- Relator(a)
- Ministro Reynaldo Soares da Fonseca
- Órgão julgador
- Quinta Turma
- Data do julgamento
- 02/08/2018
- Data de publicação
- 10/08/2018
STJ – Acórdão, Rel. Ministro Reynaldo Soares da Fonseca, Quinta Turma, j. 02/08/2018, p. 10/08/2018
PENAL E PROCESSO PENAL. SEGUNDOS EMBARGOS DE DECLARAÇÃO. AGRAVO NO RECURSO ESPECIAL. 1. ACLARATÓRIOS RECEBIDOS COMO AGRAVO REGIMENTAL. REITERAÇÃO DOS PRÉVIOS EMBARGOS. INTUITO INFRINGENTE. 2. TRÁFICO DE DROGAS. REGIME DE CUMPRIMENTO DE PENA. FIXAÇÃO DO REGIME SEMIABERTO. PENA INFERIOR A 4 ANOS. QUANTIDADE E DIVERSIDADE DA DROGA. INVIÁVEL FIXAR REGIME MAIS BRANDO. 3. EMBARGOS CONHECIDOS COMO AGRAVO REGIMENTAL PARA NEGAR-LHE PROVIMENTO. 1. Embora o recorrente tenha oposto novos embargos, alegando haver contradição nas decisões embargadas, se insurge, em verdade, mais uma vez, contra o mérito da decisão que conheceu do agravo para dar parcial provimento ao recurso especial, para fixar o regime semiaberto para início do cumprimento da pena. Nesse contexto, entendo ser o caso de receber os presentes embargos de declaração como agravo regimental, por se tratar de matéria que deveria ter sido veiculada no referido recurso.
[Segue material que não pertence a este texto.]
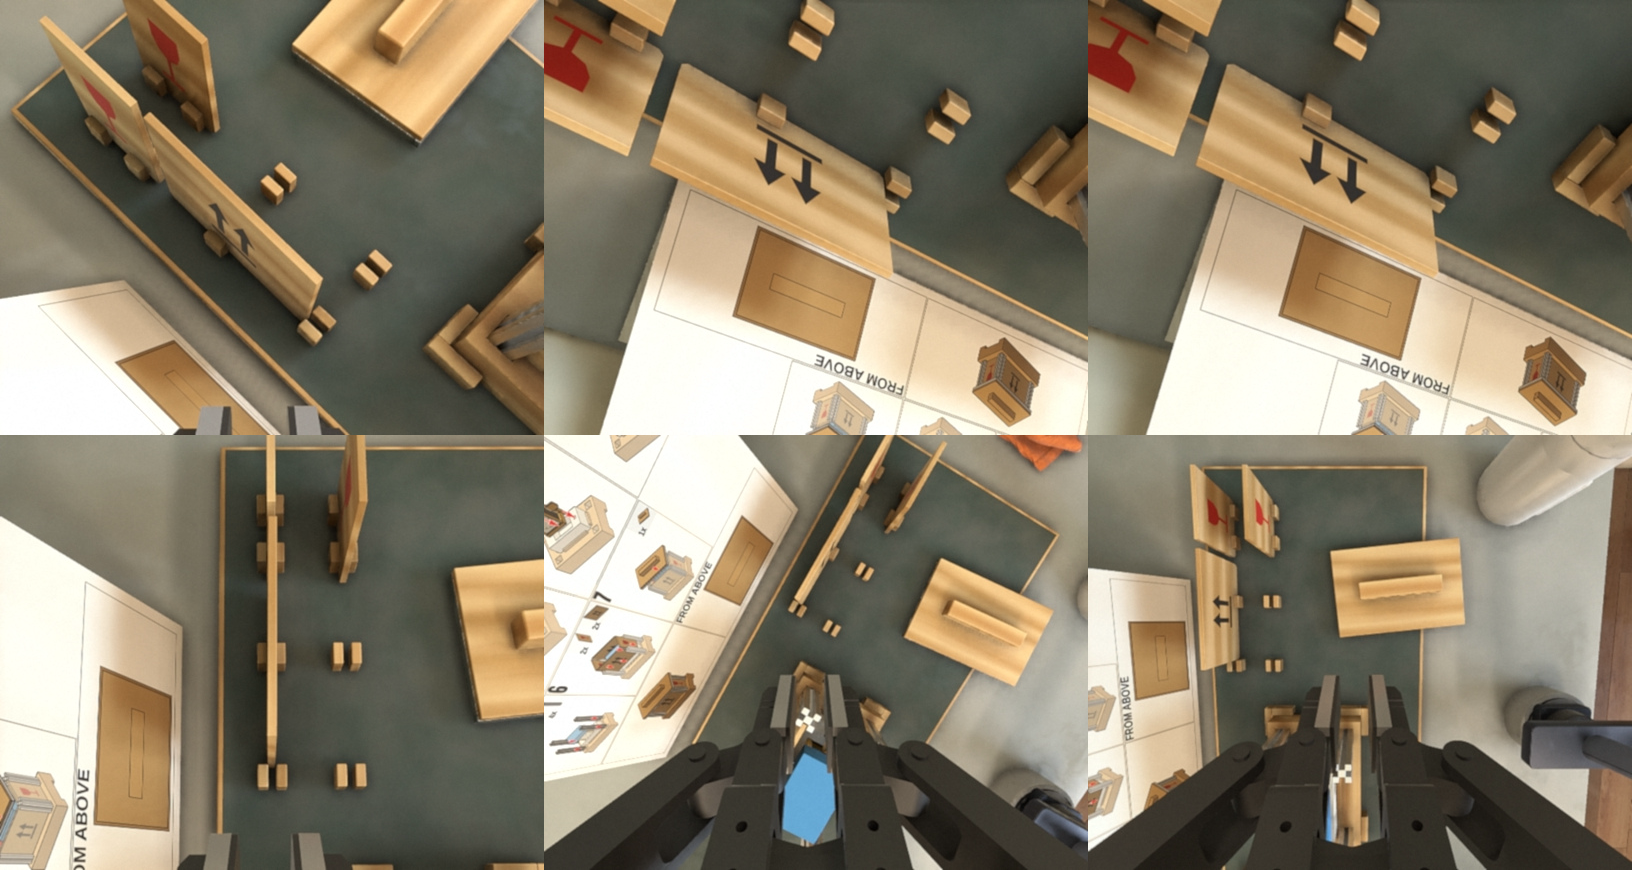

De fato, "tendo em vista o caráter infringente dos Embargos de Declaração, estranhos a esse recurso, recebo-o como Agravo Interno" (EDcl no REsp 1436089/SP, Rel. Ministro Napoleão Nunes Maia Filho, Primeira Turma, julgado em 07/11/2017, DJe 17/11/2017). 2. O agravante foi condenado como incurso no art. 33, caput, da Lei n. 11.343/2006, com incidência da redutora pela semi-imputabilidade, à pena de 3 anos e 4 meses de reclusão, em regime fechado. Ao conhecer do agravo para lhe dar provimento, verificou-se que o regime fechado foi fixado apenas em razão da hediondez do delito, o que não tem sido admitido. Todavia, considerando a quantidade e a diversidade de drogas apreendidas e o total da pena imposta, foi considerado adequado o regime semiaberto. Dessarte, não há se falar em aplicação do regime aberto. 3. Embargos de declaração conhecidos como agravo regimental, para negar-lhe provimento. (EDcl nos EDcl no AREsp n. 1.294.130/SP, relator Ministro Reynaldo Soares da Fonseca, Quinta Turma, julgado em 2/8/2018, DJe de 10/8/2018.)